Client-to-client communication has its limits: there are many cases where one client A would like to send data to multiple clients (B, C, D, and E). Of course, this could be done with multiple cloned messages from A to all individual recipients in the list, but that would be tedious and also create more network traffic than necessary. The smart alternative is to use a channel. If client A send the message to a channel X and all other clients B, C, D, and E subscribe to this channel X, then the OOCSI system will reliably deliver the message from A to the subscribed clients. This way of sending messages is also called “broadcasting”, similar to a radio station sending out the radio program to many listeners.
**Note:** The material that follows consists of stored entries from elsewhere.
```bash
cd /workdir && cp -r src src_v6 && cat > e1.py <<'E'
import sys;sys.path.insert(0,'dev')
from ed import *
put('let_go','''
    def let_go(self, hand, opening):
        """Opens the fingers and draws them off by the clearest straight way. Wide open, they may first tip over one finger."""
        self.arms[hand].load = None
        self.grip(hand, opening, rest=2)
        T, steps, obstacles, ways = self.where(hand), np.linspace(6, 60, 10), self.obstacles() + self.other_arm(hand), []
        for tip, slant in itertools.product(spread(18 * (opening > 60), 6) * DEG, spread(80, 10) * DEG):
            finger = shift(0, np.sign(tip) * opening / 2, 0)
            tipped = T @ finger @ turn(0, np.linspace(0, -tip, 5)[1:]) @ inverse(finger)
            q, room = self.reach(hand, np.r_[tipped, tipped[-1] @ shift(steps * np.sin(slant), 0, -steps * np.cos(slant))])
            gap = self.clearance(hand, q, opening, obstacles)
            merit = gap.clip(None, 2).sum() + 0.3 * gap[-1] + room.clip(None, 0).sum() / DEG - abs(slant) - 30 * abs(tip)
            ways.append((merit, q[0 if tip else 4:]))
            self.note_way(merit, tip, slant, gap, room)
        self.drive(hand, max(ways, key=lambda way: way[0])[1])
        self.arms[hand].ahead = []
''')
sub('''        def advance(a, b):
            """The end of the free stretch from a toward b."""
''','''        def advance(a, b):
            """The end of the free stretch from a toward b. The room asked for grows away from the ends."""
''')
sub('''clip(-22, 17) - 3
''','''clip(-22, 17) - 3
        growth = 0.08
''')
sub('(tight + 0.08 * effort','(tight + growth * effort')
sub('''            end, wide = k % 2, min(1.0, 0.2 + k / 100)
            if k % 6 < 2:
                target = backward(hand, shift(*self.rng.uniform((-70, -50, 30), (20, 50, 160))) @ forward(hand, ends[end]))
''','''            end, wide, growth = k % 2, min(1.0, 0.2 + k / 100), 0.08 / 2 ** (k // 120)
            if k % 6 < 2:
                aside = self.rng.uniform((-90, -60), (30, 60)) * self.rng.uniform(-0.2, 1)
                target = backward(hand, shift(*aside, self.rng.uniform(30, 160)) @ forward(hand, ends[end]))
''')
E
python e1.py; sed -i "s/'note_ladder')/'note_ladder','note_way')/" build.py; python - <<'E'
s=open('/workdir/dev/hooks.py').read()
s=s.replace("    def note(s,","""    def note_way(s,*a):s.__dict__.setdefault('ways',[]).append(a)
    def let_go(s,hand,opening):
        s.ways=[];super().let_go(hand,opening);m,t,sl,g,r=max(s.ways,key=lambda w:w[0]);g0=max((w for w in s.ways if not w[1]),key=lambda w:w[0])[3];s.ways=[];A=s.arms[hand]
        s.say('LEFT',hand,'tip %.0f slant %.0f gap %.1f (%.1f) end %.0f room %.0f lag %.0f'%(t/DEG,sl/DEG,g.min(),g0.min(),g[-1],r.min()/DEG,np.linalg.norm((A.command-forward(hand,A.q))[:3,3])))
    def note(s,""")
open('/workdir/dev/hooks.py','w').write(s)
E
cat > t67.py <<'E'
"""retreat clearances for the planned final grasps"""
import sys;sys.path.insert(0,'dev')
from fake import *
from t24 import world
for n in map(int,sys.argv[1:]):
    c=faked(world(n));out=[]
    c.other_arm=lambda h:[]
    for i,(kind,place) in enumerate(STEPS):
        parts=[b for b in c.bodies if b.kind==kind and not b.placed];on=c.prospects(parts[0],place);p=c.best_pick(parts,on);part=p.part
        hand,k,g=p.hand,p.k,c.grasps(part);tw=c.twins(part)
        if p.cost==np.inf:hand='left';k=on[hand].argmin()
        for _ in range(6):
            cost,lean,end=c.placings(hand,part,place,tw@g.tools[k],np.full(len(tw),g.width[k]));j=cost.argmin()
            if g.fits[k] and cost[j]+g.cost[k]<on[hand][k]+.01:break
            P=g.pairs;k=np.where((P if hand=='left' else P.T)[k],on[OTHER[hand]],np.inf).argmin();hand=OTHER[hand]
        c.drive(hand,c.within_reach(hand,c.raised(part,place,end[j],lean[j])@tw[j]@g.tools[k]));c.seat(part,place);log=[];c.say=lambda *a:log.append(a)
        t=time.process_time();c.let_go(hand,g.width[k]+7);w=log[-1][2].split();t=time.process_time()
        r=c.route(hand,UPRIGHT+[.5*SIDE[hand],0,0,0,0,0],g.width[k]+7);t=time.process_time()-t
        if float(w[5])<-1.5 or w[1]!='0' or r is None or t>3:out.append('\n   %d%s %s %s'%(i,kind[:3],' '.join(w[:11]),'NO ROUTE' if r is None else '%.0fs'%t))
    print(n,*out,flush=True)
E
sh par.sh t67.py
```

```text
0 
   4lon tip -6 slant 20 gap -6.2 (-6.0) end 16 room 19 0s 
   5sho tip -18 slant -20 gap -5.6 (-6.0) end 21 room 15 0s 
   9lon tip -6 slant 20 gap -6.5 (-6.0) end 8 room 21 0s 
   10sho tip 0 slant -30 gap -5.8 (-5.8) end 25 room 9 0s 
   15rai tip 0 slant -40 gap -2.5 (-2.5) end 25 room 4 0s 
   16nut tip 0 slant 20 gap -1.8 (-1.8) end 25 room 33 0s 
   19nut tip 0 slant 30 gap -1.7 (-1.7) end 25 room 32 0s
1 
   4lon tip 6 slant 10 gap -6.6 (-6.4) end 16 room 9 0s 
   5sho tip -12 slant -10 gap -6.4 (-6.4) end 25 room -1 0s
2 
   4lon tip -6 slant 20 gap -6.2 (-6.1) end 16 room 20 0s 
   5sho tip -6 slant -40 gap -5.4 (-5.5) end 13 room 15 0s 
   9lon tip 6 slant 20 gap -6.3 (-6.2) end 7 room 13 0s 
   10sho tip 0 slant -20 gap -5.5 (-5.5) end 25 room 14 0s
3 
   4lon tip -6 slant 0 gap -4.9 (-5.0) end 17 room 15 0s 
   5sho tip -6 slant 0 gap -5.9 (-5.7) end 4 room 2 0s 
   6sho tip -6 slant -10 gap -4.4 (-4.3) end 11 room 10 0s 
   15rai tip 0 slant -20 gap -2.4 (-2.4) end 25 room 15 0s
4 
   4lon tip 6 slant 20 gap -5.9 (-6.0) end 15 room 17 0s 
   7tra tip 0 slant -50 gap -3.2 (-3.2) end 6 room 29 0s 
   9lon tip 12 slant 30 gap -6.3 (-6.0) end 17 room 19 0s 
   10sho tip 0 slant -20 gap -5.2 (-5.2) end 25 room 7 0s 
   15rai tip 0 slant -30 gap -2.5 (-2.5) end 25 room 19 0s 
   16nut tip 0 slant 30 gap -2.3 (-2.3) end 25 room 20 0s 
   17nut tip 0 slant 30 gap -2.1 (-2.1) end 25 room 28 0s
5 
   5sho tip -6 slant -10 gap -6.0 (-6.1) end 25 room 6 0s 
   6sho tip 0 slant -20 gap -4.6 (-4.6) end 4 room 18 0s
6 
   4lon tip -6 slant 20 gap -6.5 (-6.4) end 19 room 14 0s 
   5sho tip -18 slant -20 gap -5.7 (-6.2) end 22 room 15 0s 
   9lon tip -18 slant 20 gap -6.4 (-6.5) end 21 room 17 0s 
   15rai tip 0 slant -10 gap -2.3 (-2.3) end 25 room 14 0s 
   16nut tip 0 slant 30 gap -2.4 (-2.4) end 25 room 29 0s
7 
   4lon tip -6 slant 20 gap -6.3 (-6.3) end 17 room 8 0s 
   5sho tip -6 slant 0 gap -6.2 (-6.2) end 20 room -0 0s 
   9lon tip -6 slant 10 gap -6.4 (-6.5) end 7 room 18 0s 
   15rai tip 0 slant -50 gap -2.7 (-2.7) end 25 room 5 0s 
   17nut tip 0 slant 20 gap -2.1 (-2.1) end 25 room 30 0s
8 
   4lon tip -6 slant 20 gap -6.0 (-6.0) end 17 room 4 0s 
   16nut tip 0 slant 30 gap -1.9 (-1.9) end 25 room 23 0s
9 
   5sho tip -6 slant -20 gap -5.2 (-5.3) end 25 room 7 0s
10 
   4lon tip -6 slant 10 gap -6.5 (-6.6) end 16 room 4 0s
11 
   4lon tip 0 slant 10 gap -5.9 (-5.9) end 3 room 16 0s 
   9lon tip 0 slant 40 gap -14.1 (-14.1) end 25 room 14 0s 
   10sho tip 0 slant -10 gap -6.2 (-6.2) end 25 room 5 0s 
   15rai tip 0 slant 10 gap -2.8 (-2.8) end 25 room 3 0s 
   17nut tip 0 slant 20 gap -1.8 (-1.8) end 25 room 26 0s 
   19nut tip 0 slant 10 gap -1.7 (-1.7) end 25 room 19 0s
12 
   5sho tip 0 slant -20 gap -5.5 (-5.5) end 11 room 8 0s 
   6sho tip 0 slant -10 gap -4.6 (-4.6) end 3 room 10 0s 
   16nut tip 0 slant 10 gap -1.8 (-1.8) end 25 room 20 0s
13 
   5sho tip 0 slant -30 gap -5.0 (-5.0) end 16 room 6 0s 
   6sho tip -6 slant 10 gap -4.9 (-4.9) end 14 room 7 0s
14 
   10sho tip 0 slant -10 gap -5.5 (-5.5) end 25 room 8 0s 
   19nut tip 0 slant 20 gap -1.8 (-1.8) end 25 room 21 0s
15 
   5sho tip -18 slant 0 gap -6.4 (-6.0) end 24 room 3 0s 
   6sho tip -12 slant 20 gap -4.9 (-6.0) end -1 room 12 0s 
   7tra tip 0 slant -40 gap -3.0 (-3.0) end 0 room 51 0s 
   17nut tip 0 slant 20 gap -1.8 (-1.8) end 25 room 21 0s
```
You can create as many channels as you need in the OOCSI system. Just ensure that the spelling is consistent: channels “kitchen” and “Kitchen” are two different channels in the OOCSI system, and this could be the reason that messages (to “Kitchen”) are not received by clients subscribing to “kitchen”.

Channel presence

the more devices you want to design with, the more you need to know which devices are actually online at a given moment and can respond to messages or requests. Likewise, it can be important to know that a devices is not (anymore) subscribed to a channel. OOCSI has a special feature for these types of use-cases: channel presence. An OOCSI client can subscribe to presence information for a specific channel. It will receive messages about devices subscribing and unsubscribing / leaving the channel. Also there is a regular ping being sent, so device information on a channel can be kept up-to-date. Subscribing to presence information works like this:

oocsi.subscribe("presence(some_channel)", "presenceHandler");
//...

void presenceHandler(OOCSIEvent event) {
	// do something with the presence event
}

How do presence messages look like? Let’s say a new client webclient_1641637024636 subscribes to testchannel, the resulting presence message would be:

{
	"channel":"testchannel",
	"join":"webclient_1641637024636"
}

When the client unsubscribes from testchannel the presence message is:

{
	"channel":"testchannel",
	"leave":"webclient_1641637024636"
}

The channel attribute is always given and denotes the channel that presence tracking applies to. The second key provides the type of presence event and possibly indicates from which clients on the channel this event originats. We have seen the join and leave key above already. Other keys are created and closed (without clients names) that indicate that the channel was created (with the first subscriber) or closed (with the unsubscribe of the last subscriber). The refresh key with client name indicates that the client just pinged the server. This event will only raised once every 10 seconds at most. Finally, there is a timeout key that is generated when a client on the channel does not respond anymore to server pings.